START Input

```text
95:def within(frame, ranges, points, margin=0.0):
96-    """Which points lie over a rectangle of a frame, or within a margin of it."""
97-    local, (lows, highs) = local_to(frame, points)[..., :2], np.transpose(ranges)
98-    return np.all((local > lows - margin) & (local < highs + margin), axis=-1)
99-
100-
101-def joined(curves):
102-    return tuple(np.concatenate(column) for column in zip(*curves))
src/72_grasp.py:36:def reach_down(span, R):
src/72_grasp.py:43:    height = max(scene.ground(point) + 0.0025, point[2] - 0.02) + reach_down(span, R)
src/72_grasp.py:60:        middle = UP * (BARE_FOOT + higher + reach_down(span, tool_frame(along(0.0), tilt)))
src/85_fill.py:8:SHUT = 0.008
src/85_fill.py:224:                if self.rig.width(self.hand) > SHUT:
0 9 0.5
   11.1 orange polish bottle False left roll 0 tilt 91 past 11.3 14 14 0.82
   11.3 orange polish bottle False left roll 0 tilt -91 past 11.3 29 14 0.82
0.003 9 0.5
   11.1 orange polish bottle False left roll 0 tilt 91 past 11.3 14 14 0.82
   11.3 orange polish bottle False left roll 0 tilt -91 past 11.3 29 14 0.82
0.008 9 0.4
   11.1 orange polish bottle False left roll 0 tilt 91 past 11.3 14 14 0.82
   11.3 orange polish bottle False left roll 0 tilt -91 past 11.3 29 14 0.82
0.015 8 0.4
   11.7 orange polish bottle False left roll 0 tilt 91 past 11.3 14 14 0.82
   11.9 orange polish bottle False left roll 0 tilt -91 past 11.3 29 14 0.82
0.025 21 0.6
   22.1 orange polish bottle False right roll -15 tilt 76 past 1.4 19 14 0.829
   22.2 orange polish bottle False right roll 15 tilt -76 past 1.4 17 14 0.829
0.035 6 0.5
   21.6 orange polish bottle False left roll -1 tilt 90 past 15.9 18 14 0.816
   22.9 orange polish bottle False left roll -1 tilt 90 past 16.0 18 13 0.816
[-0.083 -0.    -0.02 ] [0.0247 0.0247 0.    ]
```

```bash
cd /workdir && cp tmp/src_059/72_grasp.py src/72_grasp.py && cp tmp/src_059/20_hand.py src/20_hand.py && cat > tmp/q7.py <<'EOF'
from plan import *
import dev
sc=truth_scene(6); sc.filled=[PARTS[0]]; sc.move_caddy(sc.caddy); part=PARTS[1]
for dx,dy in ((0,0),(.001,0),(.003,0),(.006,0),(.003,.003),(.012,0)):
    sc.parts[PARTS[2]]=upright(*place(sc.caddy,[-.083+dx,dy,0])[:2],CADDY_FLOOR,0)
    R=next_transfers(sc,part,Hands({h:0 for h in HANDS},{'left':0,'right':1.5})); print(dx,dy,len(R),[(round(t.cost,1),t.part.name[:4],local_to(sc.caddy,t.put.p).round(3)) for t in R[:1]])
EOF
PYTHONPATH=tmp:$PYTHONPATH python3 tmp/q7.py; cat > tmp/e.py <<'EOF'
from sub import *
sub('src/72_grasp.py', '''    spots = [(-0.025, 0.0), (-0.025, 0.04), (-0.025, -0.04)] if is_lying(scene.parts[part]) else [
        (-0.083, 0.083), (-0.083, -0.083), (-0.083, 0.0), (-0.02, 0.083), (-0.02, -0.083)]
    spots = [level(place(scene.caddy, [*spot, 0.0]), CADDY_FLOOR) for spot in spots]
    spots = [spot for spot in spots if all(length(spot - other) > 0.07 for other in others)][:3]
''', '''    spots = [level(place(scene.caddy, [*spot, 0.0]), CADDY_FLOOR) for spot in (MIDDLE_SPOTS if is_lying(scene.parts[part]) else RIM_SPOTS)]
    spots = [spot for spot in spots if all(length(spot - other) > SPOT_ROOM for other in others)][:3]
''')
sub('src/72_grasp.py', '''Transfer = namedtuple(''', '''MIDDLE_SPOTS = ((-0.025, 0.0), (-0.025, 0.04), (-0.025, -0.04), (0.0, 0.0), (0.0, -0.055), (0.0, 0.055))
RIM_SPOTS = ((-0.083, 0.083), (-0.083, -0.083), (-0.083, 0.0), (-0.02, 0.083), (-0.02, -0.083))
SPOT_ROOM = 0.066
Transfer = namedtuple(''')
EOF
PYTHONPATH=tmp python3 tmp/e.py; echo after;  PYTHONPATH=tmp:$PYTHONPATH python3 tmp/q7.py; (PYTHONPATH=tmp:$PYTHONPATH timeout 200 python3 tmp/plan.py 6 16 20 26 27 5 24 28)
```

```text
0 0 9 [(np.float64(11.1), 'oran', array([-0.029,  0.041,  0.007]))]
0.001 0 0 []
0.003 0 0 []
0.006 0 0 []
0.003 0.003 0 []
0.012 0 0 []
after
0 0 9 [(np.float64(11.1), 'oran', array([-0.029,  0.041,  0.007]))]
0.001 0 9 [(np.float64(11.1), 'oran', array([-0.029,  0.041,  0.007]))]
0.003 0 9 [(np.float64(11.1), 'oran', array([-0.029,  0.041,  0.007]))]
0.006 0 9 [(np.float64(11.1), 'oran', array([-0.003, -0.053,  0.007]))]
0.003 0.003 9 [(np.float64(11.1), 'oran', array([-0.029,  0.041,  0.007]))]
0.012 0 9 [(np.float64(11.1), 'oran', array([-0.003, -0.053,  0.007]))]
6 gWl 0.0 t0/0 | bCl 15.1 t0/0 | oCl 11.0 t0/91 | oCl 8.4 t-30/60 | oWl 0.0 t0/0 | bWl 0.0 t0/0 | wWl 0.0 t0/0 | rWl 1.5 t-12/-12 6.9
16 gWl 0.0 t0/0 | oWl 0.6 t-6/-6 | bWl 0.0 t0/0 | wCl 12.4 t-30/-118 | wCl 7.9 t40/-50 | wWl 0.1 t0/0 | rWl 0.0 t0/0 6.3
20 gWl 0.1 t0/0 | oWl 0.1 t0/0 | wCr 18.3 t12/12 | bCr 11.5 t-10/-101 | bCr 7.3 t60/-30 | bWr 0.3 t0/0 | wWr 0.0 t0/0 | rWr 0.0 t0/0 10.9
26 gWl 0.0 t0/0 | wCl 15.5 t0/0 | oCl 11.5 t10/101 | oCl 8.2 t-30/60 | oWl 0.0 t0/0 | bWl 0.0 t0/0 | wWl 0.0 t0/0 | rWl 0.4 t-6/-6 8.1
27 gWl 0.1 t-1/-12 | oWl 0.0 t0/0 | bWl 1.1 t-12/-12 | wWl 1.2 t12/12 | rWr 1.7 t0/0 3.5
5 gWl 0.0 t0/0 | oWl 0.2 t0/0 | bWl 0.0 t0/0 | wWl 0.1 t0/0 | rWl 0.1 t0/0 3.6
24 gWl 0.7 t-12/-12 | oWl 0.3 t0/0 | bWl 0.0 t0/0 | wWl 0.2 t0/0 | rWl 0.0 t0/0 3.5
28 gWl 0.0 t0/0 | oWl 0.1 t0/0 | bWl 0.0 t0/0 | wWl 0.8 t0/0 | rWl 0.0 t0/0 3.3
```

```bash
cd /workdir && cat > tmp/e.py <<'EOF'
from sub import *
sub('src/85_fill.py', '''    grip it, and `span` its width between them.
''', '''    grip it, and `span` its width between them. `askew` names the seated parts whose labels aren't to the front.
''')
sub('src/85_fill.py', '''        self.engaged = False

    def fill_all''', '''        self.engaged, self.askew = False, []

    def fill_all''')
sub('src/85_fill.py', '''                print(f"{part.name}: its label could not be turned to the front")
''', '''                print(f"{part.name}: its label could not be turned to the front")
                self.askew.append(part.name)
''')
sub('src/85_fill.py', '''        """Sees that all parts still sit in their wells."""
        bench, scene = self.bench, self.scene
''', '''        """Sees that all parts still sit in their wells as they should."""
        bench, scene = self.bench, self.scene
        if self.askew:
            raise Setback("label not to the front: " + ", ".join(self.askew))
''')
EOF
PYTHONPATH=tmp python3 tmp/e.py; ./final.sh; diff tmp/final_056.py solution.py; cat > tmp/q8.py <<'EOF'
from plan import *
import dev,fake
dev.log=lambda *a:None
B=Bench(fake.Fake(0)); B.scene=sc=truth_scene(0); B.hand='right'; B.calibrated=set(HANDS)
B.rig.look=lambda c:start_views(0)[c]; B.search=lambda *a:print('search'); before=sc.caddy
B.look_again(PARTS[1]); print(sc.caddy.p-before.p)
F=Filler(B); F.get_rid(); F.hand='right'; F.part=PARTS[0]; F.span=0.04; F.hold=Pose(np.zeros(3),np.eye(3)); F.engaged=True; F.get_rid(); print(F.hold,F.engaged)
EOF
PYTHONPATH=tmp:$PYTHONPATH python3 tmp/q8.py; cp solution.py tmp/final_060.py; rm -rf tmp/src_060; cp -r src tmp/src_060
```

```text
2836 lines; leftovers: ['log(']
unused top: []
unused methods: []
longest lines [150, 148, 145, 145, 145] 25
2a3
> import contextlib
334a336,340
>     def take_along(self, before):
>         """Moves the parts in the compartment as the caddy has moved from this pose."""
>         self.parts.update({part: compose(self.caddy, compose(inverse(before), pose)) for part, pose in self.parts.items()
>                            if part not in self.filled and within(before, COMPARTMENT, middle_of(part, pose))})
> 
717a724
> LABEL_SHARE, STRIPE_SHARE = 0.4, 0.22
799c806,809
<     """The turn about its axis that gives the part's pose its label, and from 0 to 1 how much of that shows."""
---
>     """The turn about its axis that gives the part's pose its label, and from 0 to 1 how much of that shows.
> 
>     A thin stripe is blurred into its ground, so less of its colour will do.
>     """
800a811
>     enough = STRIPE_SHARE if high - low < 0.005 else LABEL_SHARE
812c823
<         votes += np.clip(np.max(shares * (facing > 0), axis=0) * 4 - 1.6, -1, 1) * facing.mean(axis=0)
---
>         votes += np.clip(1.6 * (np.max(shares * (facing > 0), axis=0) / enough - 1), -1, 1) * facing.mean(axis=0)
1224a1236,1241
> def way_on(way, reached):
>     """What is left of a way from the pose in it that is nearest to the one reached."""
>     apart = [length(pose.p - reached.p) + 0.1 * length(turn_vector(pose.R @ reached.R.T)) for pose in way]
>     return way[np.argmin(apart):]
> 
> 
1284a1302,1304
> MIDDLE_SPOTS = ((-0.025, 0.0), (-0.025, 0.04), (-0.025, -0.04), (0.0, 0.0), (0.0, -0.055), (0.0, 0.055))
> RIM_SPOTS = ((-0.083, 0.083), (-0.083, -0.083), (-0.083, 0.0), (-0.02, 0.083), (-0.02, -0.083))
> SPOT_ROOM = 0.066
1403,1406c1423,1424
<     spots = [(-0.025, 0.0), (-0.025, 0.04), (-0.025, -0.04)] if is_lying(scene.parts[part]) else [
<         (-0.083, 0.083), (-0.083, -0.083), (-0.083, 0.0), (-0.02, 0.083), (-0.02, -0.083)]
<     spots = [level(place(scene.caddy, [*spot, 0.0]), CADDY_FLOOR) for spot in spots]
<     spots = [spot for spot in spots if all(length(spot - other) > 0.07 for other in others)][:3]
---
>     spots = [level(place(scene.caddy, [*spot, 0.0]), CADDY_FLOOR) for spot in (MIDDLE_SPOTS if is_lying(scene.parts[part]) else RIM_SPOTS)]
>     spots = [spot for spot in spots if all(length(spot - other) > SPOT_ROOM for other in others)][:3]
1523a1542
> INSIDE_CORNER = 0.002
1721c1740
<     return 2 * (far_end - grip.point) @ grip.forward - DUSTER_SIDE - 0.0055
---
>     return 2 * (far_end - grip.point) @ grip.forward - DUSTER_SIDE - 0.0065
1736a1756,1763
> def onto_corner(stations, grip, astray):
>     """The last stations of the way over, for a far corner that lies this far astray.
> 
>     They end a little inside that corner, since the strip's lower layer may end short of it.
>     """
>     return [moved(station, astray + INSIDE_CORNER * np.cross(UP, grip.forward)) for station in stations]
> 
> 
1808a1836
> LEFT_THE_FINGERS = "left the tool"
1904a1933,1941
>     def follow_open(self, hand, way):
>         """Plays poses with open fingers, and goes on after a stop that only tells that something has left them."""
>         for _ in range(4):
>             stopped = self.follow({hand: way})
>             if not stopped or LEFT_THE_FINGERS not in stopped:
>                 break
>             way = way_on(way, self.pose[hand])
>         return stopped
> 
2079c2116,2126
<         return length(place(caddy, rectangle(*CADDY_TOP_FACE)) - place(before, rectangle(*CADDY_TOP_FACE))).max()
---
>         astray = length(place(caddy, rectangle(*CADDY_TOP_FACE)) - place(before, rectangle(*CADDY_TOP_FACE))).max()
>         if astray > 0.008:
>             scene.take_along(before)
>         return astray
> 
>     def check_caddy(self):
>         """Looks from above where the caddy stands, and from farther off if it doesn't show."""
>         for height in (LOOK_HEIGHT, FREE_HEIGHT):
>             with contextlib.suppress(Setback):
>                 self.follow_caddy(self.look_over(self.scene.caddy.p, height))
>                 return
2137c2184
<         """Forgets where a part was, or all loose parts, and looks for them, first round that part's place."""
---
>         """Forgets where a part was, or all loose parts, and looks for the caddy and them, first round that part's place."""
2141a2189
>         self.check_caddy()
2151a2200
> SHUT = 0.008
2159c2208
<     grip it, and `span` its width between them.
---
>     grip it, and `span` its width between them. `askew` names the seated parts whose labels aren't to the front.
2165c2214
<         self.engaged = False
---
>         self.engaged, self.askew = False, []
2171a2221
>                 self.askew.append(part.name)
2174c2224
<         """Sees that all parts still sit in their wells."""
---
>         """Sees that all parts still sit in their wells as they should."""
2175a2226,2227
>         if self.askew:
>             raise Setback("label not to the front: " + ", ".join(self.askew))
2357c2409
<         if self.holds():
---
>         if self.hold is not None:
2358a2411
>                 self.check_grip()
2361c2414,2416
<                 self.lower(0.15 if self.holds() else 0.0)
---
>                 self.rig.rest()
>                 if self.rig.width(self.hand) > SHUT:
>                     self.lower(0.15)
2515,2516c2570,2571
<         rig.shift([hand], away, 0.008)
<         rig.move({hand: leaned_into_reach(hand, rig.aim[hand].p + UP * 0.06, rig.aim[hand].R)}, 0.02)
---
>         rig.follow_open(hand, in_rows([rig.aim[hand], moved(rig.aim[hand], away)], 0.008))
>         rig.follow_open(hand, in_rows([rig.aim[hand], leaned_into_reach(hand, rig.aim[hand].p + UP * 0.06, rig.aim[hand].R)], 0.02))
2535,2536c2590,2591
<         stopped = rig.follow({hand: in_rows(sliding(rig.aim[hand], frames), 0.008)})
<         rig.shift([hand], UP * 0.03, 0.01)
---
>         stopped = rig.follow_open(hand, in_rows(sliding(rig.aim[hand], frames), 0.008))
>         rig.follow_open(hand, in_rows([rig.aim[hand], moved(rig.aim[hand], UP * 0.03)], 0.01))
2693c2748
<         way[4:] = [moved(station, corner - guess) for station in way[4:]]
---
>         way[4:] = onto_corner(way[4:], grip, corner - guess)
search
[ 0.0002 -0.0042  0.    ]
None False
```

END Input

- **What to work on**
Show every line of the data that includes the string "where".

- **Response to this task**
>         """Looks from above where the caddy stands, and from farther off if it doesn't show."""
<         """Forgets where a part was, or all loose parts, and looks for them, first round that part's place."""
>         """Forgets where a part was, or all loose parts, and looks for the caddy and them, first round that part's place."""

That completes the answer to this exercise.